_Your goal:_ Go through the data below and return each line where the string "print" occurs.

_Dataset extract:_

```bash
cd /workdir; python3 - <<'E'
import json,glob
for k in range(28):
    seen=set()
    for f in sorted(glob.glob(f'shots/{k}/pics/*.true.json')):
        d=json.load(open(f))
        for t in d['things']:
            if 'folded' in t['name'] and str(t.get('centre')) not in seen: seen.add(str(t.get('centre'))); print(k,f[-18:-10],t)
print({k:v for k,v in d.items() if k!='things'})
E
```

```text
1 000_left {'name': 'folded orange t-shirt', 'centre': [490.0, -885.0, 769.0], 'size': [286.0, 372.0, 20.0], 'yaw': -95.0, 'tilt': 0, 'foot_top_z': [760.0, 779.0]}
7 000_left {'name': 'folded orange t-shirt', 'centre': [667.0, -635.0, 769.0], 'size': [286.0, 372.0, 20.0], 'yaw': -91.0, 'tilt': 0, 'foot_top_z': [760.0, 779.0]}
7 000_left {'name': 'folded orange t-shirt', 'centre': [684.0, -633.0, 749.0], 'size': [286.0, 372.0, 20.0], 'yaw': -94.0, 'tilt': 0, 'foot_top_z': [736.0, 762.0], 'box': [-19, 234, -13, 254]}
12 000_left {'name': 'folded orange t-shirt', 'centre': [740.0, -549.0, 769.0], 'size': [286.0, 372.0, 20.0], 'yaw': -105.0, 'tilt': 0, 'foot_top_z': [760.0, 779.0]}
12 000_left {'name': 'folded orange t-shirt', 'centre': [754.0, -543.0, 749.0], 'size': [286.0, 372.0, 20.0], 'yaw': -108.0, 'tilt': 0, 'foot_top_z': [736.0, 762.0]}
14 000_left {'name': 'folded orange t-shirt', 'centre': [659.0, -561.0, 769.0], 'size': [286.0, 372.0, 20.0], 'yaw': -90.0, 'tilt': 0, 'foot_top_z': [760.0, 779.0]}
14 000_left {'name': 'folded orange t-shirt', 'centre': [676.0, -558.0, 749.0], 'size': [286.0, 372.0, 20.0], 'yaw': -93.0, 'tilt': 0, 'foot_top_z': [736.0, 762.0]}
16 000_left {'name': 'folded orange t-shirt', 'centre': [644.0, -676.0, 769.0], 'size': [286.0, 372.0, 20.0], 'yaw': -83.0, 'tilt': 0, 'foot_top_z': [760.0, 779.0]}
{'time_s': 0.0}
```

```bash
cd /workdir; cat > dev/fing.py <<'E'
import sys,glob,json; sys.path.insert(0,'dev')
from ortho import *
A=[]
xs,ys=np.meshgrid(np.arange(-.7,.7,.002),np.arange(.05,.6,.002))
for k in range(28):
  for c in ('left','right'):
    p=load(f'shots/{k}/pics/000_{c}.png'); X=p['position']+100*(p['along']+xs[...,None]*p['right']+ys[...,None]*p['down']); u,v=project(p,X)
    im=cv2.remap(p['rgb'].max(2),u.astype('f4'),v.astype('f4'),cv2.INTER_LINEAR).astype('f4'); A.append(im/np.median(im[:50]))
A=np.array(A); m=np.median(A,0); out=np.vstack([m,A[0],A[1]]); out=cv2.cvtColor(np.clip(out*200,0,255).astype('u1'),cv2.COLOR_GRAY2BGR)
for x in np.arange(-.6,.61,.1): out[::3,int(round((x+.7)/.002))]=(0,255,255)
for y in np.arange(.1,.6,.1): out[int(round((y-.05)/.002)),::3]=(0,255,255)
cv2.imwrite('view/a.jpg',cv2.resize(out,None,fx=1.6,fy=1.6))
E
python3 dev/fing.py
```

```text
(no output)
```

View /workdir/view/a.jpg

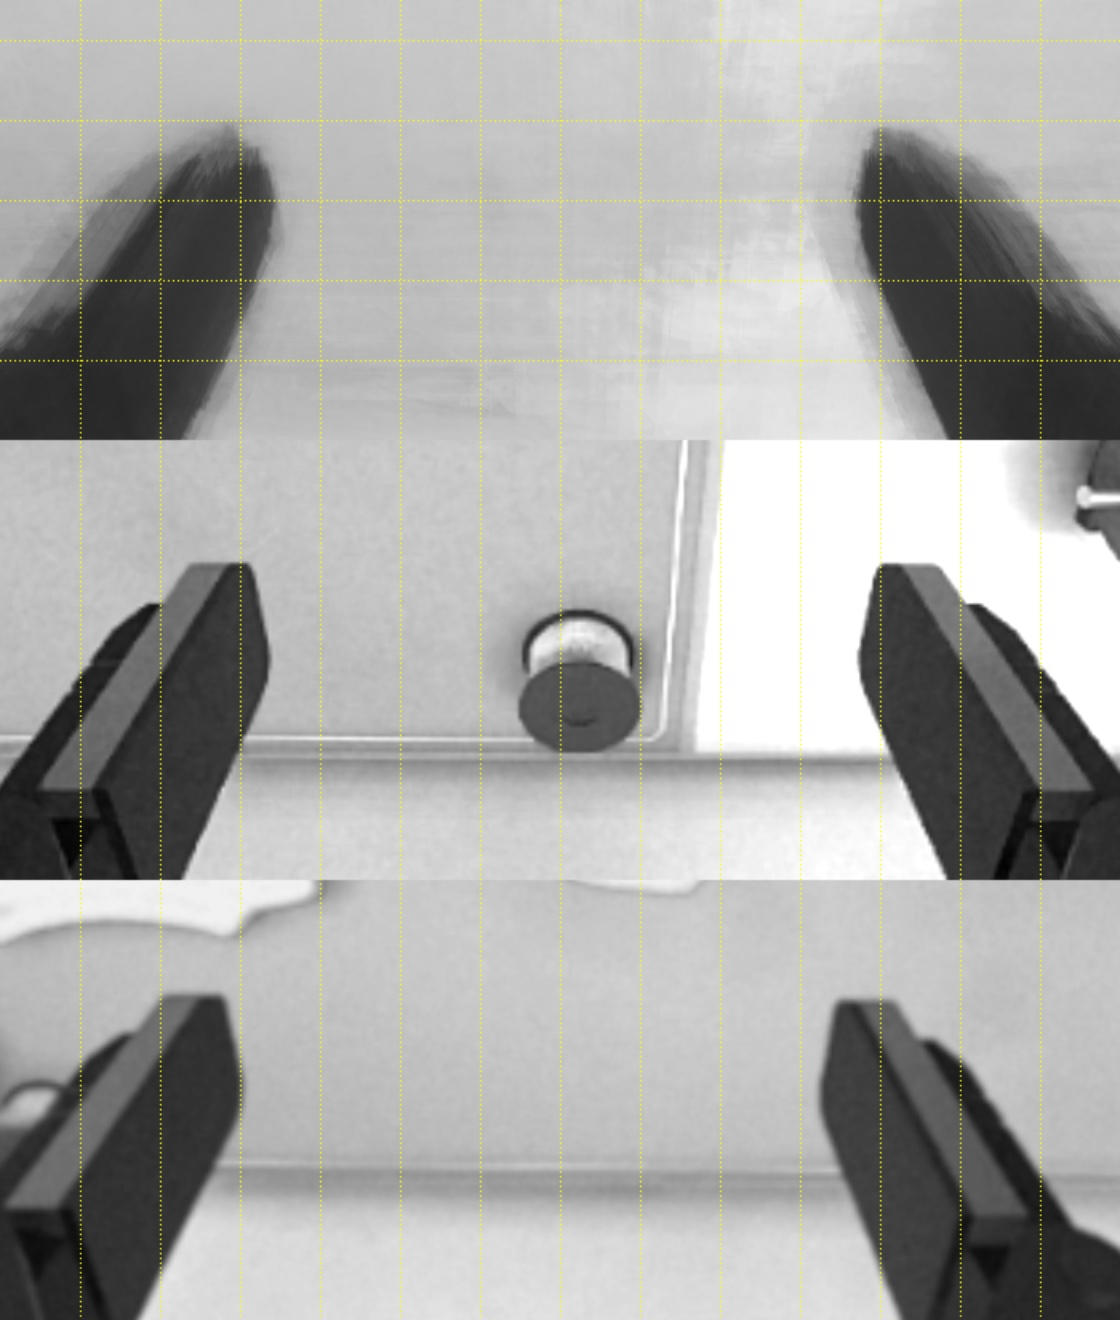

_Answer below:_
            if 'folded' in t['name'] and str(t.get('centre')) not in seen: seen.add(str(t.get('centre'))); print(k,f[-18:-10],t)
print({k:v for k,v in d.items() if k!='things'})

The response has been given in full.